Isabella represents the Church, the Bride of Christ. We first meet her with one foot in the convent, so to speak. She desires a life of contemplation, but is summoned to action in the world, to reclaim and restore fallen sinners, such as Claudio. She begins by showing charity, in pleading for Claudio's life. Next, she is tested as to her chastity, tempted to cut corners with the state in the hope of accomplishing good thereby. She passes the test. She passes another test in her conversation with Claudio. She could have simplified matters by telling him simply that Angelo had refused to pardon him, and that there was no hope, period. (We all find ourselves, from time to time, having to explain something to someone and thinking: "No need to mention that matter--it would only confuse him!" Perhaps the temptation is especially acute for the Church, or those speaking on behalf of the Church in one context or another; but it is a temptation that everyone faces occasionally, even perhaps when explaining something to himself. "Let's not go into that aspect of the matter.

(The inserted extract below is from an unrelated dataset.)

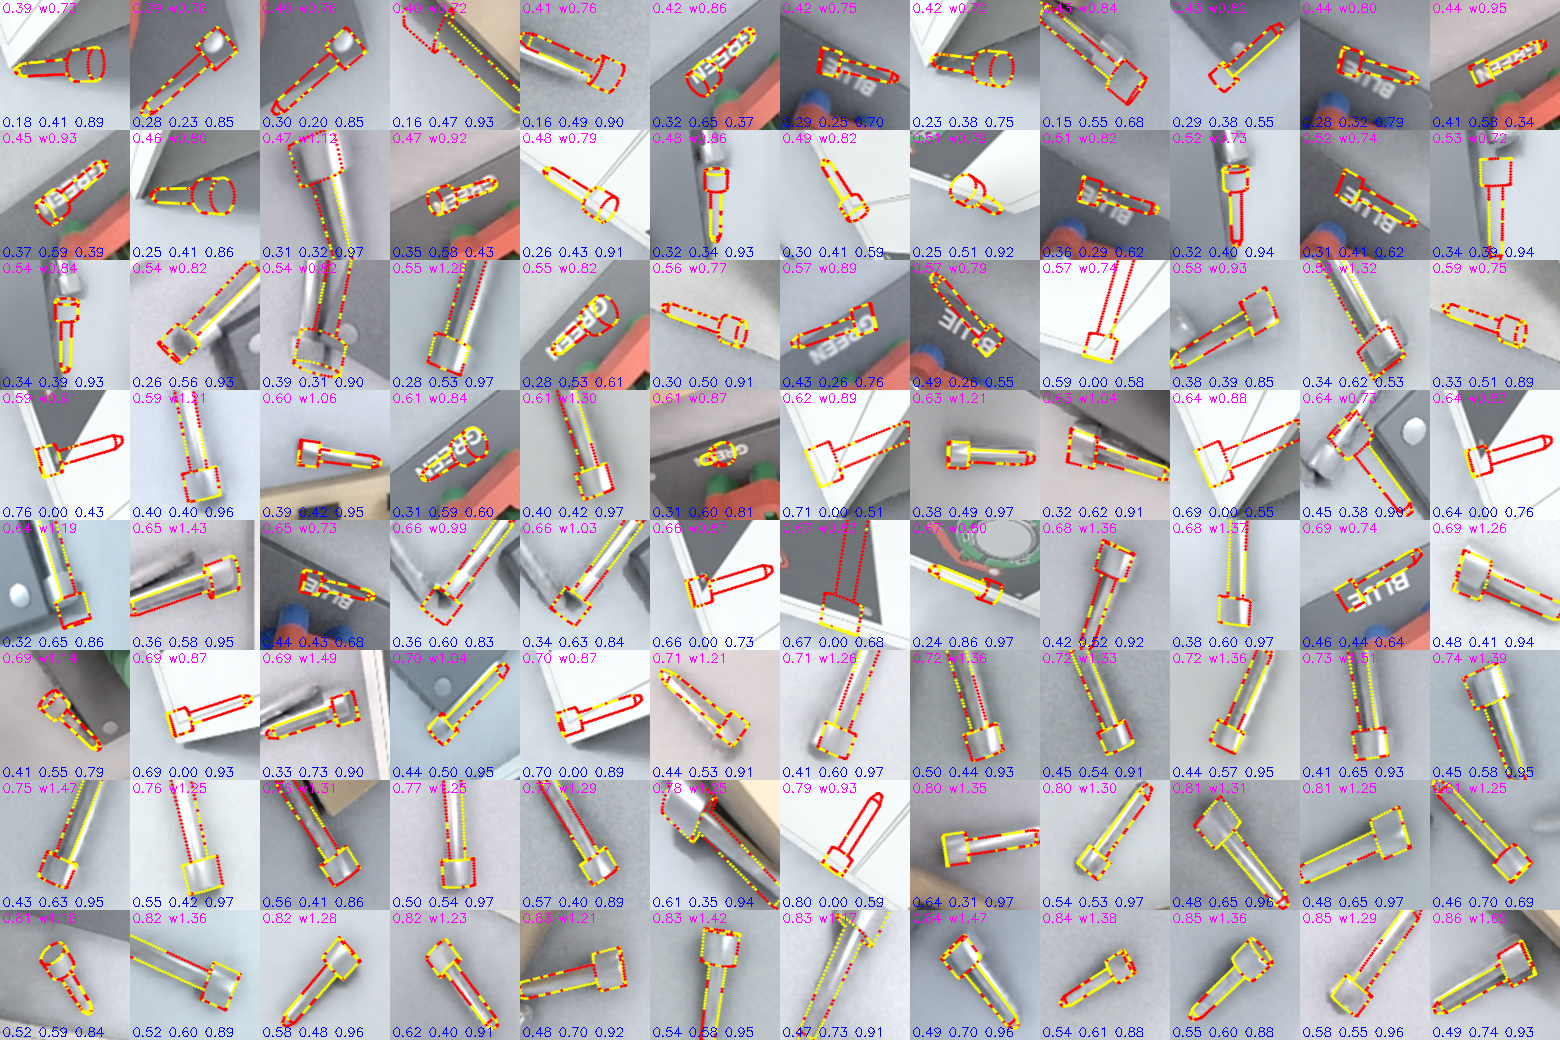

It will only confuse the issue.") But Isabella does not shrink. She trusts Claudio with the whole truth. Thus, she passes the test of honesty. In the final scene, she brings herself to intercede for Angelo, to seek mercy for one who has injured her and hers. Thus we see the grace of Christ at work in her, preparing her for heavenly glory and union with himself.
The one character who seems to have penetrated the Duke's disguise is Lucio, who in many ways seems to be simply a spirit of mischief. The name "Lucio" suggests "Lucifer." However, it would be a stretch to see Lucio as Satan, as ultimate evil. He is at most a demon, a devil, a rebel, a cynical prankster, a spirit of mischief.
We may pause to note one line of Lucio's, in which he tells Isabella that if the Duke had been present, her brother would not have died (IV,iii,163ff). In the story of the raising of Lazarus, Mary and Martha each say to Jesus: "Lord if you had been here, my brother would not have died." (J 11:21,32) Thus, this line suggests in passing an identity between the Duke and Christ.
So, how do we sum up the play? It is a play about mercy and forgiveness, about love and marriage. Angelo begins by appealing to Justice, and denying that he needs mercy. He finds himself as guilty as Claudio, and in need of the same mercy that he had denied to Claudio. And he is given mercy. Isabella forgives him his injuries to her and her brother, and asks that his life be spared. It ends with marriages, four of them. At the top of the ladder, so to speak, we have the marriage of the Duke with Isabella, in which we may see a type of the marriage of Christ with His Church. Next, we have Claudio and Juliet, who had intended marriage all along, but postponed it to negotiate a dowry settlement. Next, Angelo and Mariana, where the bridegroom had jilted the bride when her dowry was lost, but where a penitent groom and a loving bride arguably have a reasonable chance of working toward a sound relationship. Last of all, we have Lucio and Kate Keepdown, a marriage that Lucio has called "worse than hanging." Even here, however, there is hope. We already know that he is given to comic exaggeration, and may suspect that his protests are partly intended simply to raise a laugh. Having been told firmly that he must face his responsibilities, he may actually end up a devoted husband and father.